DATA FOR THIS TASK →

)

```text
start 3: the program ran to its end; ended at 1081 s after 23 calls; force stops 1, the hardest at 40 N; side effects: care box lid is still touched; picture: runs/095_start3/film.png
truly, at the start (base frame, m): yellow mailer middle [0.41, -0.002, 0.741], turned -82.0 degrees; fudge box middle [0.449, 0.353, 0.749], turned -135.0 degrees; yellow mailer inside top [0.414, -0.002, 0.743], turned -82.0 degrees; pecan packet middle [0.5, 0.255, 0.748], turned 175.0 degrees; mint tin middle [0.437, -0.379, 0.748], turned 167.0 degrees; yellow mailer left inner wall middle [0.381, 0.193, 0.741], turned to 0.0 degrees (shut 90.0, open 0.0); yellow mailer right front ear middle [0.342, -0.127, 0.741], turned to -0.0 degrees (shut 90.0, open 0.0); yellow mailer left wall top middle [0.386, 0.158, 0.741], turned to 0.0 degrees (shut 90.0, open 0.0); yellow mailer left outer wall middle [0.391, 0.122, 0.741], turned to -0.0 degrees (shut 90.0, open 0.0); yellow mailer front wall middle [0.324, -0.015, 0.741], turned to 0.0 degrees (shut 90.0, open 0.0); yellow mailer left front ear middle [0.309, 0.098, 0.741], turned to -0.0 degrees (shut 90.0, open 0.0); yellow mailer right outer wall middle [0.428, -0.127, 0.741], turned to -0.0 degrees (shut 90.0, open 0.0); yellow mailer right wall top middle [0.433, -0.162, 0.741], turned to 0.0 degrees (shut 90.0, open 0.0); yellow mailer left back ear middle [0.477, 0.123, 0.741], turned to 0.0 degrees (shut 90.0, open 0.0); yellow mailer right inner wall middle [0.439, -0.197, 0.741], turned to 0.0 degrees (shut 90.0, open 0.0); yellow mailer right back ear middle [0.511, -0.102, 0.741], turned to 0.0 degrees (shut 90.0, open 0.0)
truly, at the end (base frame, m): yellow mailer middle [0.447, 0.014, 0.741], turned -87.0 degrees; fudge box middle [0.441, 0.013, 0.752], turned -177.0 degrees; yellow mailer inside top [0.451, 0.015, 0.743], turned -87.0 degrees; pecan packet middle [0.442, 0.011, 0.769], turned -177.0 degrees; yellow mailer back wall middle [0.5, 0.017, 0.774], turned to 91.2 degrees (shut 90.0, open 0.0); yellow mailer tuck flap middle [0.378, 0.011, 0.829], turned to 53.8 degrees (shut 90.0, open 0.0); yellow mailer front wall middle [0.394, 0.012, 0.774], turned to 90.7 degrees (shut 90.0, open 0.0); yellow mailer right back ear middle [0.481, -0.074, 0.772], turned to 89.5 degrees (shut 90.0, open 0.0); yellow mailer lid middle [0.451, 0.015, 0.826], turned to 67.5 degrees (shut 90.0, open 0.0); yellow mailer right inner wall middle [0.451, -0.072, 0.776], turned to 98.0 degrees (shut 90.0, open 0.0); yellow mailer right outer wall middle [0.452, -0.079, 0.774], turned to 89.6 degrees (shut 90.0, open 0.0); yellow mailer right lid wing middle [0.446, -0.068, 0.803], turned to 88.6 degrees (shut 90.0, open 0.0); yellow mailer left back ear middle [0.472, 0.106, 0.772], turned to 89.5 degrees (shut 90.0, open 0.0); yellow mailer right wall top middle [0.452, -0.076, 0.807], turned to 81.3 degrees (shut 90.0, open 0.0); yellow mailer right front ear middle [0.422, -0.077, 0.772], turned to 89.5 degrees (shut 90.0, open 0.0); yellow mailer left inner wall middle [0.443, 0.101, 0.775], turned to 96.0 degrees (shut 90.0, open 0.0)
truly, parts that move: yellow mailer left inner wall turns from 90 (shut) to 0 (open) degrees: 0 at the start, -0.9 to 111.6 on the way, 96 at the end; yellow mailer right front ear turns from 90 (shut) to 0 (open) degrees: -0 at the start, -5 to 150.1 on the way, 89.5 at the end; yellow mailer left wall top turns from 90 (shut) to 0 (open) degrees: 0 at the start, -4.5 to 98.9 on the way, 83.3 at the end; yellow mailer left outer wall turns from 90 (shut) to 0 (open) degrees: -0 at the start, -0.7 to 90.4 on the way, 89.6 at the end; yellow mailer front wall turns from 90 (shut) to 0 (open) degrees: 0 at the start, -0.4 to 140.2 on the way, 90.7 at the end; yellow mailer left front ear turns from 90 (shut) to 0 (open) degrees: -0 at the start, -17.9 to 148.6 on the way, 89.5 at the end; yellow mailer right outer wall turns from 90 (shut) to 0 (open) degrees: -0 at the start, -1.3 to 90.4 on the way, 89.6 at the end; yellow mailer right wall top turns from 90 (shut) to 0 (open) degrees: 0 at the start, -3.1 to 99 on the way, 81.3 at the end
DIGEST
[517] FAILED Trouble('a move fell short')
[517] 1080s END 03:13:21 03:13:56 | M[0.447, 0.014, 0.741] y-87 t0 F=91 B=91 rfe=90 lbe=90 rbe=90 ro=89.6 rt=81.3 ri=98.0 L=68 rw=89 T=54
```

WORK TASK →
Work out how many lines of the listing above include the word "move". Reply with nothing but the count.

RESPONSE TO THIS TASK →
2